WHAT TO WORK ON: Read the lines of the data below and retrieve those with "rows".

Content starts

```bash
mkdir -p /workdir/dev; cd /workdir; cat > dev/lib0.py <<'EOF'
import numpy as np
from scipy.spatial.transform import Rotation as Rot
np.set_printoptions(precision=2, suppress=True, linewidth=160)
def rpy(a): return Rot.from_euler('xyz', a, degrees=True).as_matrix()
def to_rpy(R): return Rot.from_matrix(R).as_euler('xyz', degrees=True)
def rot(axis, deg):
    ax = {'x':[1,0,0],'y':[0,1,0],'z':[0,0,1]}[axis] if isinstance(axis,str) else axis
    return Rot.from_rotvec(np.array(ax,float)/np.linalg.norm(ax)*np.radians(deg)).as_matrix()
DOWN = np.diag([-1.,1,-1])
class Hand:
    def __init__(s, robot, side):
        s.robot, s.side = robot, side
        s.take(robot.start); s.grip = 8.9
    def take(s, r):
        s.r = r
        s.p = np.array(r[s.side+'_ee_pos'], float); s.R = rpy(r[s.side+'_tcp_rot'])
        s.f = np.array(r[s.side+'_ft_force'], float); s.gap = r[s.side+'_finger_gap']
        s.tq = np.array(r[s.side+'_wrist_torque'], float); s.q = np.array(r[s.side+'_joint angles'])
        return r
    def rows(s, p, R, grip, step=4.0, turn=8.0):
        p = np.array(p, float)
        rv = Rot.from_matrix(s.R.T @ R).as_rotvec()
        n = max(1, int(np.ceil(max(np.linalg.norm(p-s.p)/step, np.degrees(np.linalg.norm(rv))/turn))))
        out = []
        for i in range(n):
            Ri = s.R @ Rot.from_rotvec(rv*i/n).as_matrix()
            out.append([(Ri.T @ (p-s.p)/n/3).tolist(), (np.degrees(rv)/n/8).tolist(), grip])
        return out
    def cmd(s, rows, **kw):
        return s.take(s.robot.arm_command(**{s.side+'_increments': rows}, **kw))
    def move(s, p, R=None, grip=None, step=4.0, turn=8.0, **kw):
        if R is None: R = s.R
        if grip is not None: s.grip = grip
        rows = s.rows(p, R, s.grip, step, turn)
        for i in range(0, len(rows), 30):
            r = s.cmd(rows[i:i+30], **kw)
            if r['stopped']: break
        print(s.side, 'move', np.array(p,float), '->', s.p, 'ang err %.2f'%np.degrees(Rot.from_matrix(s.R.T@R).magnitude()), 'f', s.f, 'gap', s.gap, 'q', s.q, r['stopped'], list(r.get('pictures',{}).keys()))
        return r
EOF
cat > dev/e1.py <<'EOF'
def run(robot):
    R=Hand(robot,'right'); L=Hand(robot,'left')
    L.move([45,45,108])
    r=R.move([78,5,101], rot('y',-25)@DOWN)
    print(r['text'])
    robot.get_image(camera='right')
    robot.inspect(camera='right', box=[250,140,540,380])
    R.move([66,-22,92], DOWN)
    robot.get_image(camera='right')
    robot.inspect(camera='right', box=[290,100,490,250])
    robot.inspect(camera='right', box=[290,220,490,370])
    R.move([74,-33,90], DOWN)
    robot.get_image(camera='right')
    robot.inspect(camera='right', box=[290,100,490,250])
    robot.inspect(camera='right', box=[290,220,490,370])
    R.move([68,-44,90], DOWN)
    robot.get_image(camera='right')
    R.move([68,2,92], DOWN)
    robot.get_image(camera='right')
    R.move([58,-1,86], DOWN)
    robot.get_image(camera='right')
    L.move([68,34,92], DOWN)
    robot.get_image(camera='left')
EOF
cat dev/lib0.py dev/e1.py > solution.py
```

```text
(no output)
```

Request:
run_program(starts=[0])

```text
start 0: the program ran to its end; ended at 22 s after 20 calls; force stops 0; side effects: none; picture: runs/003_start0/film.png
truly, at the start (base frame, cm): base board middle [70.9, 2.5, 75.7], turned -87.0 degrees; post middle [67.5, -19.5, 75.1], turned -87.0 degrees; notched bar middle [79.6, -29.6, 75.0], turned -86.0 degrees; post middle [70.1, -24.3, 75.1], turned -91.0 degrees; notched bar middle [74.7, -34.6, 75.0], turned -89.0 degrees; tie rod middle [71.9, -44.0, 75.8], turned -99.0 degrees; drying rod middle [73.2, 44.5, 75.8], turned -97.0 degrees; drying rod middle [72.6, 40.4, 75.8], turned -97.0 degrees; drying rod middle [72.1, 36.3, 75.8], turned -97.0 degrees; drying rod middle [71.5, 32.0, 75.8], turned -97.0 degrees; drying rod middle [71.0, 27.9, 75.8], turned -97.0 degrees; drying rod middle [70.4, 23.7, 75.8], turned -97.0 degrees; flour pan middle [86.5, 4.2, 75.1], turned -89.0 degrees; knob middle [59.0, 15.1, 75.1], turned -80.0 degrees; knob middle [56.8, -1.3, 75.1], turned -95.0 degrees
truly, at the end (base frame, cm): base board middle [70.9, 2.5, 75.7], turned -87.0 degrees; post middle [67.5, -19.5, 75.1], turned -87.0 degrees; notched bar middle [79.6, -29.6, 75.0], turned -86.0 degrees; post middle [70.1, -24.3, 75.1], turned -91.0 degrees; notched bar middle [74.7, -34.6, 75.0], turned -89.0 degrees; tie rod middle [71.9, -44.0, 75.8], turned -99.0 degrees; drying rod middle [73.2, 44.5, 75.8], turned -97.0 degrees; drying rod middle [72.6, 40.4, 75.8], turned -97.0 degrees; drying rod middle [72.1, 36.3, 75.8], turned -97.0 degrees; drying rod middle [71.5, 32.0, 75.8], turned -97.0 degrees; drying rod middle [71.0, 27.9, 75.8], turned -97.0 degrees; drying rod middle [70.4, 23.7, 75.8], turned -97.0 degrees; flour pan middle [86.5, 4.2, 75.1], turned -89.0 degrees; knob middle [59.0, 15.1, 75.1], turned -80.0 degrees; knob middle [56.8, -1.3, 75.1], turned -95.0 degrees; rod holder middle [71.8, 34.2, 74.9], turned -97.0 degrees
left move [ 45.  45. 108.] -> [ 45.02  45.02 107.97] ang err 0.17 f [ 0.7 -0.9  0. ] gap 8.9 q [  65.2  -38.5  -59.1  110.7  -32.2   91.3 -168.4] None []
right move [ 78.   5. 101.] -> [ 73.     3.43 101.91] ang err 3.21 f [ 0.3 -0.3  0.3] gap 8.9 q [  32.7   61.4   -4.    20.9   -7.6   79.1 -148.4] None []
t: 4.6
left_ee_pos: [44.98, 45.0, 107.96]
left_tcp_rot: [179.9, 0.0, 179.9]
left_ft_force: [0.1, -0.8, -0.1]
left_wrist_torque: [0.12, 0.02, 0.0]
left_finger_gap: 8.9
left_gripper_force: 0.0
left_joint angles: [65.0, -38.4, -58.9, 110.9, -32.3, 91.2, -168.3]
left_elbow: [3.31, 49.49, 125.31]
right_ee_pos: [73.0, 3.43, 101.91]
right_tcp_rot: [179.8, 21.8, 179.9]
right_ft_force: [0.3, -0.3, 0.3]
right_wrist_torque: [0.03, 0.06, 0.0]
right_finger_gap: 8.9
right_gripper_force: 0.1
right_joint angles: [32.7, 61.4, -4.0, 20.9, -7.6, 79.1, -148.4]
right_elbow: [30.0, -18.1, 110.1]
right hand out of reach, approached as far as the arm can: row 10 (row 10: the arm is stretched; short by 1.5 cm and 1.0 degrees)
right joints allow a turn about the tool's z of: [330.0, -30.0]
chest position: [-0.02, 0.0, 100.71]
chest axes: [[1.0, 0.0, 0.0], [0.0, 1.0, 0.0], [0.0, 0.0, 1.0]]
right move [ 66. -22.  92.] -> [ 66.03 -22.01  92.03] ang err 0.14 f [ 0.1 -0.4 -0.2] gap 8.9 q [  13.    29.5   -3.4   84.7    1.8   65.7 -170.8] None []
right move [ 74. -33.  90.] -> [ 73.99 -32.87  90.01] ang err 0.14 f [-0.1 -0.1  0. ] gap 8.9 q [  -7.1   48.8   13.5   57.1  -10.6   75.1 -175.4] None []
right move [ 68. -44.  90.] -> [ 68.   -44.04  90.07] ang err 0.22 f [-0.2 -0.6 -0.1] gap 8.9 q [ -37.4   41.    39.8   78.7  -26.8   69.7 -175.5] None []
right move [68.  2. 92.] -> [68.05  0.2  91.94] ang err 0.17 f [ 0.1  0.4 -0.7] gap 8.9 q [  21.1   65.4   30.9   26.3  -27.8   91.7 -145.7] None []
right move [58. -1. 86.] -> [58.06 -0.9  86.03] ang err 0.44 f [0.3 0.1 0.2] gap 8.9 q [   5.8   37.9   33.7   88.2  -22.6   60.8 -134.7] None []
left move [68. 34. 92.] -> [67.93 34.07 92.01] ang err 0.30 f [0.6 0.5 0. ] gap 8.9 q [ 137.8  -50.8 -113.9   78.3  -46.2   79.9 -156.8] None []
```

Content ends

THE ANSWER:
    def rows(s, p, R, grip, step=4.0, turn=8.0):
    def cmd(s, rows, **kw):
        return s.take(s.robot.arm_command(**{s.side+'_increments': rows}, **kw))
        rows = s.rows(p, R, s.grip, step, turn)
        for i in range(0, len(rows), 30):
            r = s.cmd(rows[i:i+30], **kw)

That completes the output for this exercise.